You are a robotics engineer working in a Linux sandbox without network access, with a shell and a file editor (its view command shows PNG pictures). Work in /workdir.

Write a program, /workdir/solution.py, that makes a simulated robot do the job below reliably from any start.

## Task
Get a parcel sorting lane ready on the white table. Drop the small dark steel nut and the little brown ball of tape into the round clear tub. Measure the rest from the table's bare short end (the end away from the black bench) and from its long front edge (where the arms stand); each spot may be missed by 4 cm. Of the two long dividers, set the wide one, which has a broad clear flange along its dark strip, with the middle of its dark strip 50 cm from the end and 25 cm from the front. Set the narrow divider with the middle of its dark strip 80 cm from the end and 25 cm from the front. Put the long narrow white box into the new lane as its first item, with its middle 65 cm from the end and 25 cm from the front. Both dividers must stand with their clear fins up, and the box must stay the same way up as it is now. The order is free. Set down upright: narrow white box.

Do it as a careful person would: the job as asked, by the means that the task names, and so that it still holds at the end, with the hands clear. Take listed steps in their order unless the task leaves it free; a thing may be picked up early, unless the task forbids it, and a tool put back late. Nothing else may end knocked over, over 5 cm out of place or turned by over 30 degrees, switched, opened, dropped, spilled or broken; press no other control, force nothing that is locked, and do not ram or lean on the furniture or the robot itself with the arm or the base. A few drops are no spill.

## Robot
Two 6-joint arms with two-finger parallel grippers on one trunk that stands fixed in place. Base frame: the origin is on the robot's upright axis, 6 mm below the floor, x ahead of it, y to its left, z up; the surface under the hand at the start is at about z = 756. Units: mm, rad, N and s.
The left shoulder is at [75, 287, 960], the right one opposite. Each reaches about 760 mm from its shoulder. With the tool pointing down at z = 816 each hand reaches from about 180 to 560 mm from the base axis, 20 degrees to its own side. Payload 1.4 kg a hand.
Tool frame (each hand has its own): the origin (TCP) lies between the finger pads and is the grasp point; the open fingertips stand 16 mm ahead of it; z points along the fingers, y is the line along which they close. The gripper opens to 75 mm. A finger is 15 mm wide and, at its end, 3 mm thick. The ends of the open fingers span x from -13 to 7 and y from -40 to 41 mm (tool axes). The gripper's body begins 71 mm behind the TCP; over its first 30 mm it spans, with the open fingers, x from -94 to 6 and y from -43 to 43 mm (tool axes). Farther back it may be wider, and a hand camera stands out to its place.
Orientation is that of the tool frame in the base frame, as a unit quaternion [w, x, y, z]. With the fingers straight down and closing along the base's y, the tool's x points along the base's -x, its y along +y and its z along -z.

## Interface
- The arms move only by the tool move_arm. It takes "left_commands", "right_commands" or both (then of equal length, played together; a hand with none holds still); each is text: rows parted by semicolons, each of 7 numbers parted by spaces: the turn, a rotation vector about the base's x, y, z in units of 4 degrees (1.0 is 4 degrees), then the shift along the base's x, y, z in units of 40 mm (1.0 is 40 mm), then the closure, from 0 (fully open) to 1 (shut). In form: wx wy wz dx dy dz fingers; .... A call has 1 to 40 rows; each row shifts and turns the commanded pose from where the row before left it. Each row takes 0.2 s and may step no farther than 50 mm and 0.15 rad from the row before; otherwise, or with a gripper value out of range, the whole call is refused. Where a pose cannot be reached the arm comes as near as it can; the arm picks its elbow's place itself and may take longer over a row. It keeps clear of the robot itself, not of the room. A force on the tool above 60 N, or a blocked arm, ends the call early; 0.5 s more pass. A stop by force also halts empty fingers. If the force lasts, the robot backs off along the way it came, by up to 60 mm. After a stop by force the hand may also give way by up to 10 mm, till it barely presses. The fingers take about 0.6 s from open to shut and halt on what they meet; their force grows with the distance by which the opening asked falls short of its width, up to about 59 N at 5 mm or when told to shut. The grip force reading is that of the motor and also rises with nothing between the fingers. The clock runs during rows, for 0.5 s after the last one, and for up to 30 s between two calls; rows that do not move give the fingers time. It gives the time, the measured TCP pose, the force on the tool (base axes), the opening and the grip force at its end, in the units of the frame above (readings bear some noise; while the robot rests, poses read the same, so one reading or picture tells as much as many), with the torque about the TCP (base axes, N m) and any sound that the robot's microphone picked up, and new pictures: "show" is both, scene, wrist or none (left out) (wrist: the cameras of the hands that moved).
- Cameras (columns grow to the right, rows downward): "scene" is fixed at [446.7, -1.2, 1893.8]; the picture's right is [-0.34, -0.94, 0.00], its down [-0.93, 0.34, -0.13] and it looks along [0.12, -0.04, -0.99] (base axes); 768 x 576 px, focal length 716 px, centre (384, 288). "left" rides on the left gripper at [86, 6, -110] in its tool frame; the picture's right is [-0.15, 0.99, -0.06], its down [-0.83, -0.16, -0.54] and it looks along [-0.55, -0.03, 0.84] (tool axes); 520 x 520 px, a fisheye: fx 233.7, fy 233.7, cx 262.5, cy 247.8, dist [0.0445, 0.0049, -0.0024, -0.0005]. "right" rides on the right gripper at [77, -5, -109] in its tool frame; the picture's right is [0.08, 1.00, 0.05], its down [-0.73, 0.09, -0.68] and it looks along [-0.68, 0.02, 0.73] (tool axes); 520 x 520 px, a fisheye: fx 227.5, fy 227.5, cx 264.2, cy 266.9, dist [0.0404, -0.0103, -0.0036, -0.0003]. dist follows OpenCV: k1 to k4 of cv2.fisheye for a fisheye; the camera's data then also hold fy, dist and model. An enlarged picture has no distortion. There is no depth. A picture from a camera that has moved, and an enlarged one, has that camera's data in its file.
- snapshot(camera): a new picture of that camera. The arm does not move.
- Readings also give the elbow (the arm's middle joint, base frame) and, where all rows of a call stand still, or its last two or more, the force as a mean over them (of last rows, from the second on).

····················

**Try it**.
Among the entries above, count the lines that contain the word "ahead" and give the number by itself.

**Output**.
2